Model helps identify women at high risk for endometrial cancer
Endometrial cancer is the most common gynecological malignancy in the United States yet current guidelines do not recommend screening for endometrial cancer for individuals already at high endometrial cancer risk, such as those with Lynch syndrome. However, a new study by investigators from Brigham and Women’s Hospital, Harvard Medical School, and the Harvard T.H. Chan School of Public Health developed a predictive model that can be translated into research and eventually clinical settings to identify high-risk individuals who would benefit from such screening.
“Given the rising incidence and mortality rate of endometrial cancer, population screening to identify high risk women is an attractive public health strategy,” said first author Joy Shi, PhD, of the Department of Epidemiology at Harvard T.H. Chan School of Public Health. “I was interested in leveraging the incredibly rich questionnaire and genetic data available from the Epidemiology of Endometrial Cancer Consortium (E2C2), and combining it with other nationally representative data sources to assess whether we could improve on our ability to predict endometrial cancer risk in the general population.”
Their results are published in the Journal of the National Cancer Institute. The model was trained on pooled data from an international consortium spanning 19 studies across different countries before being validated in three large U.S.-based cohorts.
The only two previous risk models for endometrial cancer were trained on much more selective study populations and did not include risk factors like education, history of diabetes, history of hypertension, or use of hormonal therapy. To the author’s knowledge, this is also the first to assess the utility of genetic factors in endometrial cancer risk prediction.
Shi and colleagues began by using data from 19 case-control studies involving postmenopausal white women between ages 45-85 in the E2C2 to develop their model.
They used a statistical tool called a LASSO model to predict which individuals would be at a higher risk of endometrial cancer relative to others in the cohort. Then, they translated these relative risks into an absolute risk prediction to determine the probability that an individual, given their characteristics, develops endometrial cancer in the next 10 years. This analysis required them to combine estimates from the E2C2 data with nationally representative data from the Surveillance, Epidemiology, and End Results (SEER) Program and the National Health and Nutrition Examination Survey (NHANES).

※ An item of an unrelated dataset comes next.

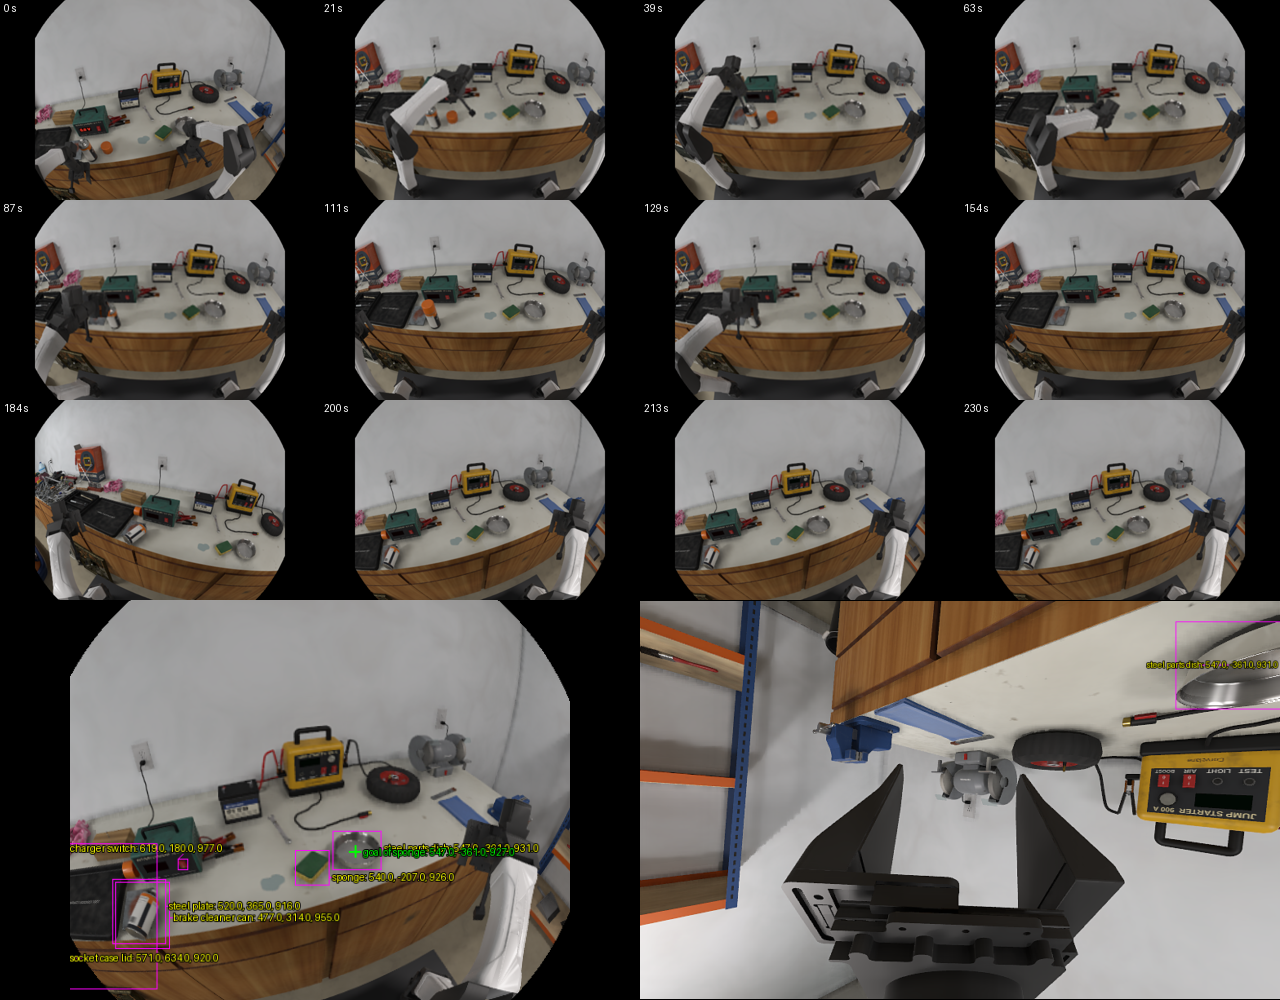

Then, the model was validated using data from 121,700 female registered nurses aged 30-55 years in the Nurses’ Health Study (NHS), 116,430 female registered nurses aged 25-42 years from the Nurses’ Health Study II (NHS II), and 78,232 women aged 55-74 years from PLCO. Participants were followed for 10 years in all three validation cohorts. Questionnaires, death records, and medical records were used to confirm diagnosis of endometrial cancer by pathologists and physicians.
“NHS, NHSII and PLCO are cohorts with uniquely rich datasets, with data on tens of thousands of participants over decades of follow-up,” said senior author Immaculata De Vivo, PhD, MPH, and Professor of Medicine at Brigham and Women’s Hospital and Harvard Medical School. “There is also genetic data available for many of these study participants, which allowed us to investigate the potential contributions of genetic factors in predicting endometrial cancer risk.”
Specifically, the team matched 18 previously identified genome-wide significant single nucleotide polymorphisms (SNPs) for endometrial cancer from 12 different genome-wide association studies (GWAS) of various disease outcomes with the NHS population.
Researchers found that, on average, cumulative risk of endometrial cancer for women between ages 45-85 was 5.4 percent, though the range went from a risk of 1.4-1.8 percent for women in the lowest decile of risk to 13.7 to 15.01 percent for women in the highest decile.
Researchers found that the epidemiologic model demonstrated moderate accuracy with only slight improvements when genetic factors were included. The epidemiologic model was well-calibrated in the NHS II data, but poorly calibrated in the NHS data. However, both the epidemiologic and the epidemiologic plus genetic models were well calibrated in PLCO.
“We found that epidemiologic risk factors alone, which could be quickly, cheaply and easily collected in clinical or public health settings, could accurately distinguish between women at high and low risk for endometrial cancer,” Shi said.
When the risk model was applied to a more recent and representative U.S. population of white women, the model identified 2.5 percent of women with more than 20 percent cumulative risk of endometrial cancer between ages 40-85. Those in the 97th percentile of risk had a predicted lifetime risk comparable to that in Lynch patients, who are recommended annual screening.
These findings suggest that clinical guidance about endometrial cancer screening could be updated. However, since 95 percent of the training cohort and 93-95 percent of the validation cohorts consisted of White women, the model does not generate and validate race-specific estimates for non-White women. The E2C2 consortium has been awarded a grant to understand disparities in endometrial cancer mortality across racial subgroups.
Models will need to continually be recalibrated in new geographic, temporal, or population settings to account for rarer subtypes of endometrial cancer and make predictions in more diverse populations.